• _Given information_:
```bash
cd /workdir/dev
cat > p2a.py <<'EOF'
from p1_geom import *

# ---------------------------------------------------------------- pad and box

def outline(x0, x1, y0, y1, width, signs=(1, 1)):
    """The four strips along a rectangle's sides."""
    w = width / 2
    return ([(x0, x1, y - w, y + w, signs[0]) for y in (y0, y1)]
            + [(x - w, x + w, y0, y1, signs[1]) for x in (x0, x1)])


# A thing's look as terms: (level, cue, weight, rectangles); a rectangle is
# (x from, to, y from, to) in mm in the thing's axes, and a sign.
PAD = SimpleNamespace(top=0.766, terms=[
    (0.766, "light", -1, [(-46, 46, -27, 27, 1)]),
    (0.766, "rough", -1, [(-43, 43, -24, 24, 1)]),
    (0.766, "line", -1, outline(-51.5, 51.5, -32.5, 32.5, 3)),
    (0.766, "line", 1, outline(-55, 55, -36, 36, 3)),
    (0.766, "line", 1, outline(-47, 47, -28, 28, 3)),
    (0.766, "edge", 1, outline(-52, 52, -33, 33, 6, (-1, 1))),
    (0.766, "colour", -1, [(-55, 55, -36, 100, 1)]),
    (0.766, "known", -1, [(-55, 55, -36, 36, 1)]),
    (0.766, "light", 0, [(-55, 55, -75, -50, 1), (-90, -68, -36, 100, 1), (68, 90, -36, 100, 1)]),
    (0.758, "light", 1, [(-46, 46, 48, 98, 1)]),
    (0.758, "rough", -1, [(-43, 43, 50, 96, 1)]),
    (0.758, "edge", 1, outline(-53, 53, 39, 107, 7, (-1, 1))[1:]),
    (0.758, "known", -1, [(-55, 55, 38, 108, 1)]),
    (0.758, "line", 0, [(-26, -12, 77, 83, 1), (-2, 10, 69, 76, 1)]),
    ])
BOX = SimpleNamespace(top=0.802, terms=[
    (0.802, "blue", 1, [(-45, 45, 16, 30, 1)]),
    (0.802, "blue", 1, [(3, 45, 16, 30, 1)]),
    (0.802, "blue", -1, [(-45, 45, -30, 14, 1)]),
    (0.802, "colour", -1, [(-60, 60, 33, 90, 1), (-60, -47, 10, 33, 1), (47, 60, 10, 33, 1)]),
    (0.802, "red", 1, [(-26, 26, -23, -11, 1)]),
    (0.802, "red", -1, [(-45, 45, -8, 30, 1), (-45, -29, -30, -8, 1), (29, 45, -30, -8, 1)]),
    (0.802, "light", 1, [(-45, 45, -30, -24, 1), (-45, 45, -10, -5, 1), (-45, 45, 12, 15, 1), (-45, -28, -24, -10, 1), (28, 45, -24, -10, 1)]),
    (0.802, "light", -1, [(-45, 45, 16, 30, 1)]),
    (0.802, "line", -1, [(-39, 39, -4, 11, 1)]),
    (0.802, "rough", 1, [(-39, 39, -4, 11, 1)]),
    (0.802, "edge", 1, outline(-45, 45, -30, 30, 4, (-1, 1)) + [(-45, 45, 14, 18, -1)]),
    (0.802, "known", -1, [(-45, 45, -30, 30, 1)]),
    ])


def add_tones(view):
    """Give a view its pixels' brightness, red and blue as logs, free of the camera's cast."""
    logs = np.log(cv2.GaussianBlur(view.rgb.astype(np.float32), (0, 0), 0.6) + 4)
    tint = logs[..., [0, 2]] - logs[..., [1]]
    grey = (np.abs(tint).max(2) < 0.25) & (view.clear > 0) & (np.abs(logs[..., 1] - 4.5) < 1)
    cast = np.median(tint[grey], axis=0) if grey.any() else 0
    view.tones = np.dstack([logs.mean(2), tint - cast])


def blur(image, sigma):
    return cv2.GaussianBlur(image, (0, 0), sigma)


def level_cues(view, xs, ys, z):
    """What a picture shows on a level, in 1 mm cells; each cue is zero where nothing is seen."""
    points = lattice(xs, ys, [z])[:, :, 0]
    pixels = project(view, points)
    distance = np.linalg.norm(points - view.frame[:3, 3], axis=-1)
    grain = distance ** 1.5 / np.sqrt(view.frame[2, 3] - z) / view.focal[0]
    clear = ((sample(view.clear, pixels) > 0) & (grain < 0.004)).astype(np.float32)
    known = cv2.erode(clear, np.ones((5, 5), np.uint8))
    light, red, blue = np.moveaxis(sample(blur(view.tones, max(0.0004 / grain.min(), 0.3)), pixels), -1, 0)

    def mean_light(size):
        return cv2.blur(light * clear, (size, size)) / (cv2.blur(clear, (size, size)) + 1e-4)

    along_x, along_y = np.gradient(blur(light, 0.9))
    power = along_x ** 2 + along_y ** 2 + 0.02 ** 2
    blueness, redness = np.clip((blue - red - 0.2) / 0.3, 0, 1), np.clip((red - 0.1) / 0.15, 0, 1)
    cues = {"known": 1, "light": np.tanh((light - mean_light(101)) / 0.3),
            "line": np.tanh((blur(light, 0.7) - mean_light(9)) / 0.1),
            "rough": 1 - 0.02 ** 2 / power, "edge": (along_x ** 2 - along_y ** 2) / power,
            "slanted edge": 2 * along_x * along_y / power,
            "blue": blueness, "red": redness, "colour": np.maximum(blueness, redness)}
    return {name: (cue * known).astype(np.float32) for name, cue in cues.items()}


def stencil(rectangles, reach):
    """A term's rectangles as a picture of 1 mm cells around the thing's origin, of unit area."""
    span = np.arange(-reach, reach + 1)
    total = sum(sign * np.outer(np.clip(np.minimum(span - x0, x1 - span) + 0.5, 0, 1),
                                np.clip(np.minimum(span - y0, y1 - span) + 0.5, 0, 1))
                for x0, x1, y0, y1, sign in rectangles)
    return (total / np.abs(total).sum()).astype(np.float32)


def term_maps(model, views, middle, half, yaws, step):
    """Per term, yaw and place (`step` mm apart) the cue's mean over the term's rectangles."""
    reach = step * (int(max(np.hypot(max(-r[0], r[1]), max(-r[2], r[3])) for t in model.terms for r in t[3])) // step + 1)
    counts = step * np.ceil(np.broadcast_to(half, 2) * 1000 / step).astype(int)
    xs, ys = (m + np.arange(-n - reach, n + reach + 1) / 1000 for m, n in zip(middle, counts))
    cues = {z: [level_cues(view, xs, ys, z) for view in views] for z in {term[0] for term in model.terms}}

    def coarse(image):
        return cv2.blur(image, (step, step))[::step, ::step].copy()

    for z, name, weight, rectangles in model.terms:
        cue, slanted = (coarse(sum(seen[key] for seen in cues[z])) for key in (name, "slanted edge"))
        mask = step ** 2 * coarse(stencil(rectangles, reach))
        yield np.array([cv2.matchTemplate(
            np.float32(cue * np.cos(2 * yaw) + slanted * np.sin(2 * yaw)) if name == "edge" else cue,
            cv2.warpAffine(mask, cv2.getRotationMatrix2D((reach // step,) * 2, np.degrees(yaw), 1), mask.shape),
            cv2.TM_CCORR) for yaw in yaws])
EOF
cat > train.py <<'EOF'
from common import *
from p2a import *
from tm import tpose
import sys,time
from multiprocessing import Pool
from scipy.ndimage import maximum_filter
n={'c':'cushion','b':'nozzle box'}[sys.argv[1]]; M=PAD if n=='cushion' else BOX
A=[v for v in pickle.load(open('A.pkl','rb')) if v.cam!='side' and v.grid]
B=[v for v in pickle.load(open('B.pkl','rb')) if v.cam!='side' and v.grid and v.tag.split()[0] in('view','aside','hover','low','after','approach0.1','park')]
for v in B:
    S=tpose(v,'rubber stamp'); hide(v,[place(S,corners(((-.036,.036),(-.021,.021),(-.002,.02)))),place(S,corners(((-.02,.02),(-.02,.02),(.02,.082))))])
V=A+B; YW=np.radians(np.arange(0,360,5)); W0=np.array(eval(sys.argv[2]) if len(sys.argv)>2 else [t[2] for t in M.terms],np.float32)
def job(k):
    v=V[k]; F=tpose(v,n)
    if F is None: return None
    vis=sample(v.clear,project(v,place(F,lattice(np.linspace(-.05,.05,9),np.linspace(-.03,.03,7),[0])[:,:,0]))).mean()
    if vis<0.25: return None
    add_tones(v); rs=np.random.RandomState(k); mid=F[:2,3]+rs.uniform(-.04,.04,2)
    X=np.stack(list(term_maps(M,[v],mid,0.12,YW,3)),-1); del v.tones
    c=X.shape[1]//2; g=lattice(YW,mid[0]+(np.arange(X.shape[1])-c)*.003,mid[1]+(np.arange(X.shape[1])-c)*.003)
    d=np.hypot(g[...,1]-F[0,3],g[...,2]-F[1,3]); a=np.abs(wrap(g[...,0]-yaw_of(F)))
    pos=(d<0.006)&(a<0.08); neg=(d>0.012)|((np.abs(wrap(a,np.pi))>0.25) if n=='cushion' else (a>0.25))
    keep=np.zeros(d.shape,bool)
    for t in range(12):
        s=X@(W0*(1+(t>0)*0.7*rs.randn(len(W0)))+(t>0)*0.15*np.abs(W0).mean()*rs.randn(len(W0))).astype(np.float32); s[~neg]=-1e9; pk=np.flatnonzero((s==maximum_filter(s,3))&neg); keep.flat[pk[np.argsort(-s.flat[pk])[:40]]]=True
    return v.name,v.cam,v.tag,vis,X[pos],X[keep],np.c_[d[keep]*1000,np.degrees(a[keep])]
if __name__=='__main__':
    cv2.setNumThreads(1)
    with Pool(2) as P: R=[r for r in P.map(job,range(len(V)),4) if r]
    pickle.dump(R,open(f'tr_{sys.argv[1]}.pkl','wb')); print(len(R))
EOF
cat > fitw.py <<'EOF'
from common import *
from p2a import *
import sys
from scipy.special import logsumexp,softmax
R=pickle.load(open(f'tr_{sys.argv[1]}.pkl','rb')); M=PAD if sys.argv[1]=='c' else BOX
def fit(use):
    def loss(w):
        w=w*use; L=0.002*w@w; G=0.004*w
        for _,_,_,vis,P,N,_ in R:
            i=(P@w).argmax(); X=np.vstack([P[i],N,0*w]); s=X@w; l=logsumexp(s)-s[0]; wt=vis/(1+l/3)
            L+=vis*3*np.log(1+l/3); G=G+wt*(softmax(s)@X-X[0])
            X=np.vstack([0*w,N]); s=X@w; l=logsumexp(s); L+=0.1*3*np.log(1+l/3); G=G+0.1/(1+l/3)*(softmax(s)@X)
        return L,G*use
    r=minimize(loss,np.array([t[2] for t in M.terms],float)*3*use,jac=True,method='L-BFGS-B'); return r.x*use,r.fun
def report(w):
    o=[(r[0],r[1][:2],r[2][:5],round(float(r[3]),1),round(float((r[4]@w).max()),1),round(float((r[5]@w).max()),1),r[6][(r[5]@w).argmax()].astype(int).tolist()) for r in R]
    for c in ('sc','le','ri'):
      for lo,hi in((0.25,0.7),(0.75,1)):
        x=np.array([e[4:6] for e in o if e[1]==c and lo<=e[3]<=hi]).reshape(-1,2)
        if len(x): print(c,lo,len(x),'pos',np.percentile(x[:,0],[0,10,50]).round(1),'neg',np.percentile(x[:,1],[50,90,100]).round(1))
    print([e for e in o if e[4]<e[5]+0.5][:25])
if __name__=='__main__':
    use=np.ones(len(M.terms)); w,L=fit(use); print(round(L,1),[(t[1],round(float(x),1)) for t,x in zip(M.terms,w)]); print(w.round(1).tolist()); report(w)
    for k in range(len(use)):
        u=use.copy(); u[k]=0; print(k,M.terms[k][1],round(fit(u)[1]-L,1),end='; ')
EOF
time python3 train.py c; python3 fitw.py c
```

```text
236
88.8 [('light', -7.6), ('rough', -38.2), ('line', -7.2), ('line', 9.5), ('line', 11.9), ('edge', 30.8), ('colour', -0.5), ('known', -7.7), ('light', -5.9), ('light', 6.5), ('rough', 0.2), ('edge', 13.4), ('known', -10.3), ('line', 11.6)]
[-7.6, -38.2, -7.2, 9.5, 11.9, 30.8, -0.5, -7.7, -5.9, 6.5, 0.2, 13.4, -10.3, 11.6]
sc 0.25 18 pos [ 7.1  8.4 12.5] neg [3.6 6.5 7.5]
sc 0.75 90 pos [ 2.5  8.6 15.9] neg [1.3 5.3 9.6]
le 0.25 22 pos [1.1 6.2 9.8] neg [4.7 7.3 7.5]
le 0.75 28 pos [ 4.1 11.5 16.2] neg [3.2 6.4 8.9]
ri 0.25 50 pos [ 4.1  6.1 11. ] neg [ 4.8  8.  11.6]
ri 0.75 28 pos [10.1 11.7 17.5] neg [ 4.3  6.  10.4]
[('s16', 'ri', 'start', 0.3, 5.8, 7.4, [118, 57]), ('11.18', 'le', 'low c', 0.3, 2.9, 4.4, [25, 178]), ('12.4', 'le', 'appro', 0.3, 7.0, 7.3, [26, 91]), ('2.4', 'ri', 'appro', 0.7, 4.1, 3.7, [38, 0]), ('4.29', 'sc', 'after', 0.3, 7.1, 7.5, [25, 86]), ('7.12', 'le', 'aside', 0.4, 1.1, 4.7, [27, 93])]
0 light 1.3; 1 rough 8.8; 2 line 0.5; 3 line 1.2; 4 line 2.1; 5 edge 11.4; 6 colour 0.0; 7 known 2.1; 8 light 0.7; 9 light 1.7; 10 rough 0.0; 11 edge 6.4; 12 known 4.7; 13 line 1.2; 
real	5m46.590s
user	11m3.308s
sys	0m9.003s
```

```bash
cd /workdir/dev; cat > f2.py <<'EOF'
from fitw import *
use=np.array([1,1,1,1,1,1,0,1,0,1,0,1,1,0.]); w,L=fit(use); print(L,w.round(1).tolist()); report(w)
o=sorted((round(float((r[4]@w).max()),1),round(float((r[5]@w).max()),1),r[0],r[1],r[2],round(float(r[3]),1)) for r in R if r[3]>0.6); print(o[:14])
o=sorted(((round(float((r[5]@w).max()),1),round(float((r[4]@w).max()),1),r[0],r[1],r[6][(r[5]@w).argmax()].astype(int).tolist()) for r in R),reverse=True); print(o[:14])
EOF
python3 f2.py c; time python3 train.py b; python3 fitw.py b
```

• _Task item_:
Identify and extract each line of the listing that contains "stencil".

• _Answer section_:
def stencil(rectangles, reach):
        mask = step ** 2 * coarse(stencil(rectangles, reach))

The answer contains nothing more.